- Meeting abstract
- Open Access
Evaluation of early and late complications of percutaneous dilatational tracheostomy in 86 ICU patients
© Biomed central limited 2001
- Published: 1 March 2002
- Retrospective Study
- Mechanical Ventilation
- Emergency Medicine
- Specific Treatment
Due to the prolonged stay of the critically ill under mechanical ventilation in ICU often stomatotracheal intubation should be replaced by tracheostomy. In our ICU for over the last 18 months we are practicing percutaneous dilatational tracheostomy as described by Griggs. The aim of our study is to estimate the safety of the method by evaluating the early and late complications that occurred.

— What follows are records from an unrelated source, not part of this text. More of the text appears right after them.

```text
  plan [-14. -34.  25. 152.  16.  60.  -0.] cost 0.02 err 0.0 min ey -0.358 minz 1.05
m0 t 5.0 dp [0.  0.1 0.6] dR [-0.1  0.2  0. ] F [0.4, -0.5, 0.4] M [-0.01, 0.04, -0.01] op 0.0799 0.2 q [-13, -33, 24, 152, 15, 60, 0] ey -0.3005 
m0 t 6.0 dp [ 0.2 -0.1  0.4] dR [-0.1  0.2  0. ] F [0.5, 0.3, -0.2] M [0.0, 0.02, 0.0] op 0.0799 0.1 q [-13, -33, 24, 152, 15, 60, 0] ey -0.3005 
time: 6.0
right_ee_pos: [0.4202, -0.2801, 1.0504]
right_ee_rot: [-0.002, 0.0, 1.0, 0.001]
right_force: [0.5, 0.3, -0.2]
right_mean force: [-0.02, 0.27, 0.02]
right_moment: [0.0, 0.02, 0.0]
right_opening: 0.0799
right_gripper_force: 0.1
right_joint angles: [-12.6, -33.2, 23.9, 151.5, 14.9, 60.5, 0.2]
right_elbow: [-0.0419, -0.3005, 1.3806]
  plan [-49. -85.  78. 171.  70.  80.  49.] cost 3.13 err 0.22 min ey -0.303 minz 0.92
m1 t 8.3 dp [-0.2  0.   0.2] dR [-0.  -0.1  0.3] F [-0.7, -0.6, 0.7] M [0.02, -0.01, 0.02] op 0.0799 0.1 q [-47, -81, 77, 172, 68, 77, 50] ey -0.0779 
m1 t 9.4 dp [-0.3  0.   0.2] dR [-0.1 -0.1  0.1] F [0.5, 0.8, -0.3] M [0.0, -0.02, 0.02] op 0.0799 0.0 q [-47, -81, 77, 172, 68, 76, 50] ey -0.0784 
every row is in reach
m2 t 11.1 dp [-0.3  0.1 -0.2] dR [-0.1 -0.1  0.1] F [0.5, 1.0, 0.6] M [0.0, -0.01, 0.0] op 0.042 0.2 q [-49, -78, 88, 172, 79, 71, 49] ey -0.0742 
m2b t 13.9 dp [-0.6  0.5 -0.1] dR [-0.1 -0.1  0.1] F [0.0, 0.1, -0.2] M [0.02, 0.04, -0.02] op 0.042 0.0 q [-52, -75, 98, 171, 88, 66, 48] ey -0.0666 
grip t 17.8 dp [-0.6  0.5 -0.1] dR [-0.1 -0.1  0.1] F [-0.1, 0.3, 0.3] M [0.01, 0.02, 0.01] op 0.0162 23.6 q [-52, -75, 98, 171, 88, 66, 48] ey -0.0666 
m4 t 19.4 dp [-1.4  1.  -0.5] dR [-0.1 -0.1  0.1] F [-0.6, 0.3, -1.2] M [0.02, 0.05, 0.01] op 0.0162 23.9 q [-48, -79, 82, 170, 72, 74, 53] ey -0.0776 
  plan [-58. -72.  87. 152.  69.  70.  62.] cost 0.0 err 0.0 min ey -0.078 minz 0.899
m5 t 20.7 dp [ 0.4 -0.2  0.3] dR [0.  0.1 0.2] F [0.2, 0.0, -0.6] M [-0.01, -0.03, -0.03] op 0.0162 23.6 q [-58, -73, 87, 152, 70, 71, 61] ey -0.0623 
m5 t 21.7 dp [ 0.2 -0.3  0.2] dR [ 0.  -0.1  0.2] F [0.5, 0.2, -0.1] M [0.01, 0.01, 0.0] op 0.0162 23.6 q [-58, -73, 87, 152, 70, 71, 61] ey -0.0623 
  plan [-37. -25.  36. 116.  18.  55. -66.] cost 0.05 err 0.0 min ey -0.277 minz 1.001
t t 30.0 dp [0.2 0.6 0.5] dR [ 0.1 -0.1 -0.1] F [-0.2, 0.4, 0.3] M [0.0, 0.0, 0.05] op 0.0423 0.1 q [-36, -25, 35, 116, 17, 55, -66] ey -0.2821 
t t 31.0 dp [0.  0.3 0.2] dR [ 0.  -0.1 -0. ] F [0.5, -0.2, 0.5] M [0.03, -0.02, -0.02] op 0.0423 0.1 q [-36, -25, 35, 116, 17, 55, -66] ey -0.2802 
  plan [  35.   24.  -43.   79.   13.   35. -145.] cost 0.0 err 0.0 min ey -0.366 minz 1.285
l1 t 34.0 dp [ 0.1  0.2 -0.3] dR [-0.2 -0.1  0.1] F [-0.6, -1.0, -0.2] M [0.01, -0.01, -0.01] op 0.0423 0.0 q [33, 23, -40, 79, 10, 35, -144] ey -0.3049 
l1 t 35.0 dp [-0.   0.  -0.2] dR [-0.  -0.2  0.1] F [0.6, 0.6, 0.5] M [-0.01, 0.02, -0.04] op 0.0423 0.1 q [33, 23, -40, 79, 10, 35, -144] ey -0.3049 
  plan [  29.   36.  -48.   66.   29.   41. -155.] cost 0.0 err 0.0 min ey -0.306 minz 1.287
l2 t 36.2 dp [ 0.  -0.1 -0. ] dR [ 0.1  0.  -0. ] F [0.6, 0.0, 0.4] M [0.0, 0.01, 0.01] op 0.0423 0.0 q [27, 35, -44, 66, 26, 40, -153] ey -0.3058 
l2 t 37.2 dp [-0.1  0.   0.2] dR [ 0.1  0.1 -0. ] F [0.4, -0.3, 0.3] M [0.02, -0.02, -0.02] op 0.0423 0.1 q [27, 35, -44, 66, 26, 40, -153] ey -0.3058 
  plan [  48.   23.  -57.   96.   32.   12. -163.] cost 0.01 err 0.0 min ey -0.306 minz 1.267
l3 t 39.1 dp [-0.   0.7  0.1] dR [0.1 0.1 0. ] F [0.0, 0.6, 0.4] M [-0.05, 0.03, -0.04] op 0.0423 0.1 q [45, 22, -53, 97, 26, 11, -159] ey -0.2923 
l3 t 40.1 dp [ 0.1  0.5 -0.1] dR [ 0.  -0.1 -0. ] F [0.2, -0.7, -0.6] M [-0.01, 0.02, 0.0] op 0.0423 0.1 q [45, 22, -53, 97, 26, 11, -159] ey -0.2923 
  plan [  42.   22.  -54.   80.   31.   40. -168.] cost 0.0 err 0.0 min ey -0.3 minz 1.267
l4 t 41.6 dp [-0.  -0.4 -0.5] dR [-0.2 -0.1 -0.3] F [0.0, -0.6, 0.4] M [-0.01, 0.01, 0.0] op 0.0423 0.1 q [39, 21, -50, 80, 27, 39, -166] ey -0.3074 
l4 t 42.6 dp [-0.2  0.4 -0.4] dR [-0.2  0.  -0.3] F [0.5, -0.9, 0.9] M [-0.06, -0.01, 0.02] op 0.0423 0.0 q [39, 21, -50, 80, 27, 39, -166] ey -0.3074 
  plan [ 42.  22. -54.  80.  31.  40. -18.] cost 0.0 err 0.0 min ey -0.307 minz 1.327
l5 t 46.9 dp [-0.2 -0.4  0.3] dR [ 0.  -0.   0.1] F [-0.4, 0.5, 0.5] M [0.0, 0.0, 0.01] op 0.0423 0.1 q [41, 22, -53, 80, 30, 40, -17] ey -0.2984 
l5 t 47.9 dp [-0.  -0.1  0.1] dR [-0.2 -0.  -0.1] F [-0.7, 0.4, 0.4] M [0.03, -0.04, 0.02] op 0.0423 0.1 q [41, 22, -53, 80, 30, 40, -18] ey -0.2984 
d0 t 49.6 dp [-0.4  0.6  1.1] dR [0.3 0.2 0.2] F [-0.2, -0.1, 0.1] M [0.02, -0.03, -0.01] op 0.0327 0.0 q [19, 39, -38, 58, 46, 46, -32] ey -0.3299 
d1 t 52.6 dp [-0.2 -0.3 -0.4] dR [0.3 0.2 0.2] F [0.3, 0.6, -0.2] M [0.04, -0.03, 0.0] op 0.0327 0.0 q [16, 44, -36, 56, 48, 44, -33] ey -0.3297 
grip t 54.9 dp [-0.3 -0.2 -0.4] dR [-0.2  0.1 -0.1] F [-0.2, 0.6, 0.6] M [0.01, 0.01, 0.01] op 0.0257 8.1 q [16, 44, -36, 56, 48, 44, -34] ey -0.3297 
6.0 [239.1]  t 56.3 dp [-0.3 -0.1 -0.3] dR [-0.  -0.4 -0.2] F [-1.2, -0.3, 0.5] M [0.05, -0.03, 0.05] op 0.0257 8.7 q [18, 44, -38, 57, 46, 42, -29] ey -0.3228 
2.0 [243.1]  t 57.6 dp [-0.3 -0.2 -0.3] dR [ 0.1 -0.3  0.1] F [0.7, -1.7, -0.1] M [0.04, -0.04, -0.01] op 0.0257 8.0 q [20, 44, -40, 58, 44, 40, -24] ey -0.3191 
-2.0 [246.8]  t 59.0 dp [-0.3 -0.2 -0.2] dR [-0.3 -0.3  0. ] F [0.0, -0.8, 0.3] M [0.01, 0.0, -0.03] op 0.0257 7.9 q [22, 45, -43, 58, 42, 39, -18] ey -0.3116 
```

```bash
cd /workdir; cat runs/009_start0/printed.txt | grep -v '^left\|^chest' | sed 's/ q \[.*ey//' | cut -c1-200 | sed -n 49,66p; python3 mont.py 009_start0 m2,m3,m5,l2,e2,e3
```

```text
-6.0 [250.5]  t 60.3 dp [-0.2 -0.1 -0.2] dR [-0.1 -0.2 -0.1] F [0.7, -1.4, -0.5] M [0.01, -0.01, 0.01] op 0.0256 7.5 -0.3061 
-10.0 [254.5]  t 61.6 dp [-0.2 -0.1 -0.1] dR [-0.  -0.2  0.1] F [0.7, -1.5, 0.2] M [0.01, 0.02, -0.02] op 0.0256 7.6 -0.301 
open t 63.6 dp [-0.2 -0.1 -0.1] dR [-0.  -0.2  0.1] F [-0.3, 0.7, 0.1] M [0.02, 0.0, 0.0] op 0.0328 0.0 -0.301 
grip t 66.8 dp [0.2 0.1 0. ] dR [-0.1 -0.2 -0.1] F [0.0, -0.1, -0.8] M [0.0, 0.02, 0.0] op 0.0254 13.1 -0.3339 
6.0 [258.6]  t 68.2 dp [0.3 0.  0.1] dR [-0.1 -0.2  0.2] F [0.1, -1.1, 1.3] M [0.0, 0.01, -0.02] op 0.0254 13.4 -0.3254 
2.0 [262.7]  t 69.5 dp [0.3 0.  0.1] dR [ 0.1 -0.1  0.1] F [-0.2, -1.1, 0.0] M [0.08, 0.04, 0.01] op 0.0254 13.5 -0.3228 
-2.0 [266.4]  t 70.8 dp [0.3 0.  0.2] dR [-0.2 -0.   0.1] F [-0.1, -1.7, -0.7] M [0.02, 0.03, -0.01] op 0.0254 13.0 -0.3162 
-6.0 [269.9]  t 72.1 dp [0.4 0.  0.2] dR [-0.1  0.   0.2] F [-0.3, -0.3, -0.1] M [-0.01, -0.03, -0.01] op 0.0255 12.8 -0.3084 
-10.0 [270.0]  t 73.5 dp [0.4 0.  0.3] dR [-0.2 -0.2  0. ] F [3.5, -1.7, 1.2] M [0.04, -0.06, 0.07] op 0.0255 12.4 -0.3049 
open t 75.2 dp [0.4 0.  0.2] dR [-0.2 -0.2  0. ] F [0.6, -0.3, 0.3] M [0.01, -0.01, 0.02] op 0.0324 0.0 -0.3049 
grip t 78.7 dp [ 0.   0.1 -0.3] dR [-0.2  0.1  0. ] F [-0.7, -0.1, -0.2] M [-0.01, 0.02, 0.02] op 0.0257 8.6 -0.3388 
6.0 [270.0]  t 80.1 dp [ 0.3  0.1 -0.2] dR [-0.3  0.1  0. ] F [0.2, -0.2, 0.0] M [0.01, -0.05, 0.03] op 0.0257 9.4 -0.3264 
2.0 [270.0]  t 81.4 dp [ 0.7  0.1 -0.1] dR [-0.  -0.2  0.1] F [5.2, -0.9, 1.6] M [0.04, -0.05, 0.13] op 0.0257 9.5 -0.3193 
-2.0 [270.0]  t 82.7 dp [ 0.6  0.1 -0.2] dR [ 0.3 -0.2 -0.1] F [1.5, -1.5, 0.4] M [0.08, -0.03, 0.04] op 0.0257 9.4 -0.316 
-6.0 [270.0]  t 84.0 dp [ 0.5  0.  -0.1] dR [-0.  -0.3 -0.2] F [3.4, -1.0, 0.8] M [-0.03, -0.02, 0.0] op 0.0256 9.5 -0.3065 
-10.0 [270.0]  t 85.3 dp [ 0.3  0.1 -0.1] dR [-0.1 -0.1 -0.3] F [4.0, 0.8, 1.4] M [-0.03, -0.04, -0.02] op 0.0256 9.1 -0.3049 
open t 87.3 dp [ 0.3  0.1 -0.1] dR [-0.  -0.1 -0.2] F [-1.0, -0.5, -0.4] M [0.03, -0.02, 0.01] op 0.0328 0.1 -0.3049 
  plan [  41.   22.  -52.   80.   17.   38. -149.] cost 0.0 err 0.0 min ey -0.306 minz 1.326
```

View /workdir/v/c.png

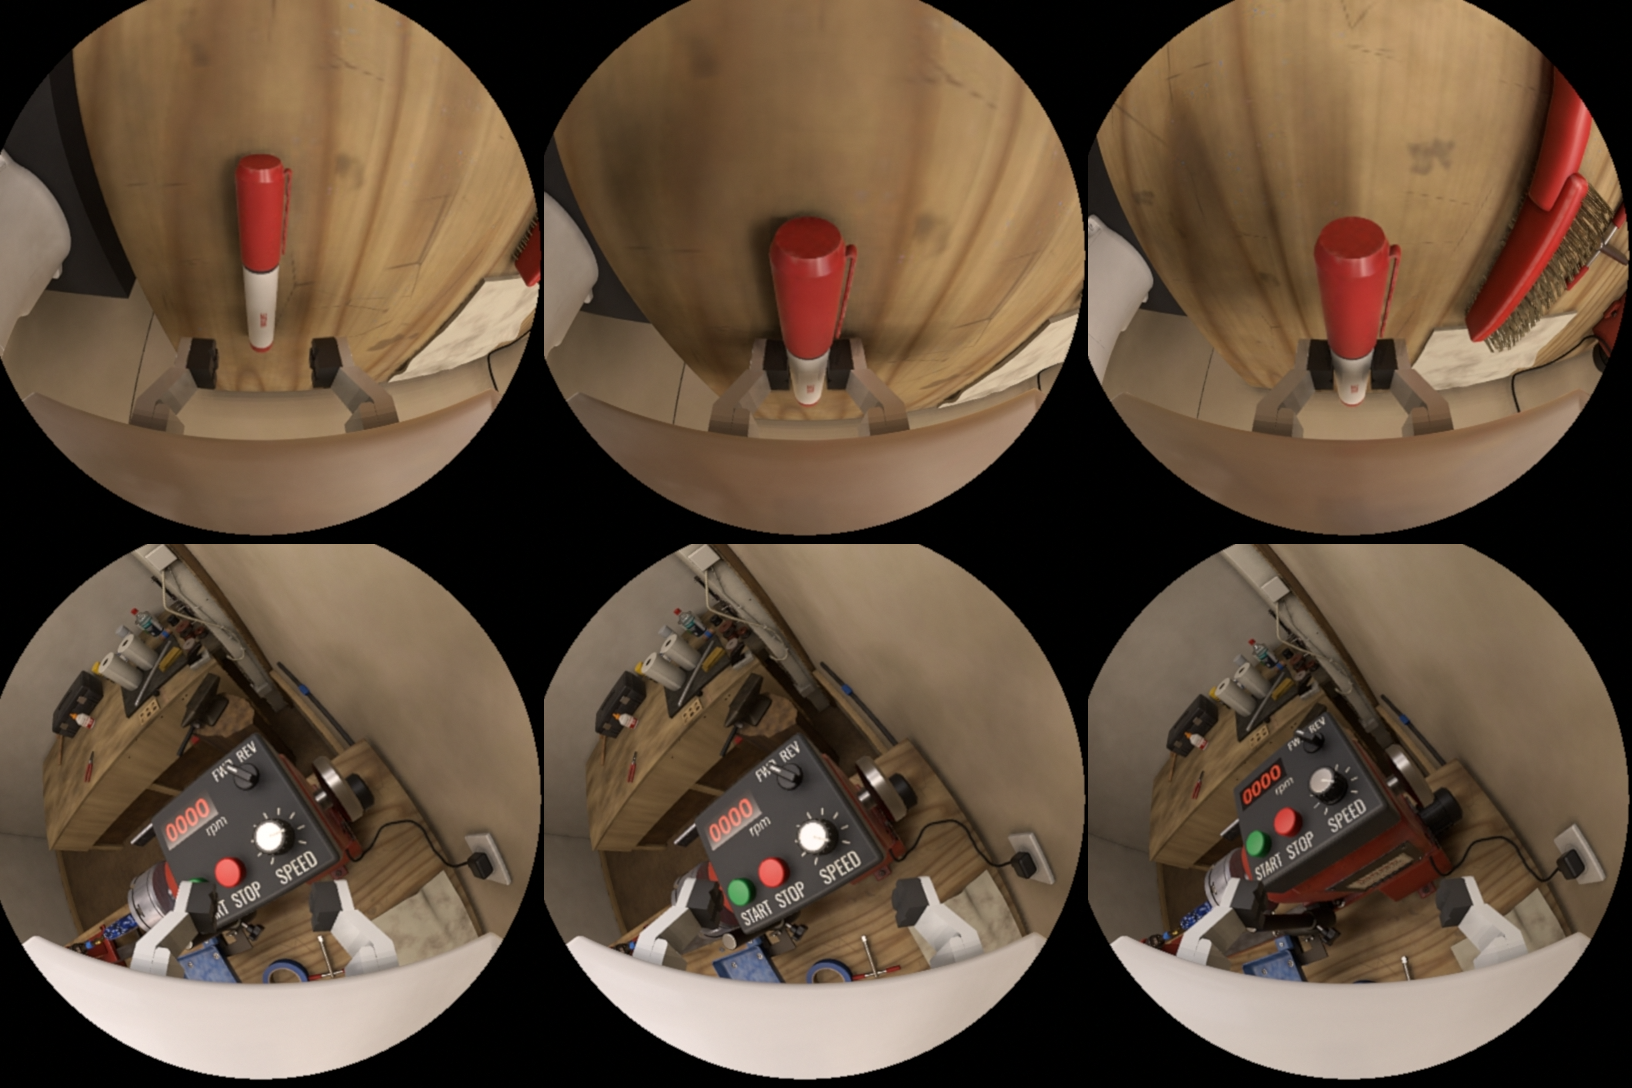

In a retrospective study including 86 patients that have been trachiostomised by the above method we registered all complication that occurred for a period of 40 days after the procedure. In all of the cases the procedure was carried out in the ICU. The average time for the procedure varied between 2–10 min depending mainly on the experience of the performing surgeon.
In all cases per-operative mortality was 0%. The complications registered were grouped in Minor (A): Bleeding up to 20 ml in eight cases, rapture of the cuff in four cases, difficulty in advancing the tube into the trachea in four cases, minor subcutaneous emphysema in the region in two cases, and Major (B): Bleeding 20–150 ml in four cases, prolonged oxygen desaturation to 80% in two cases, extended subcutaneous emphysema in one case.
In group A complications did not request any specific treatment, in contrast with group B that all complication necessitated specific treatment.
Early post-operatively in two cases we had suppuration of the stoma. In two cases we had minor lung atelectasias possibly due to bleeding. Evaluation on the 40th day was possible only in 55 cases that survived. Among these cases we had kelloid formations at the wound site in two cases.
The performance of tracheostomy by the above method is quick and effective in experienced hands in spite of the low possibility of major bleeding. However, the whole procedure should be performed in the presence of surgeon. Post operative scars were minimal.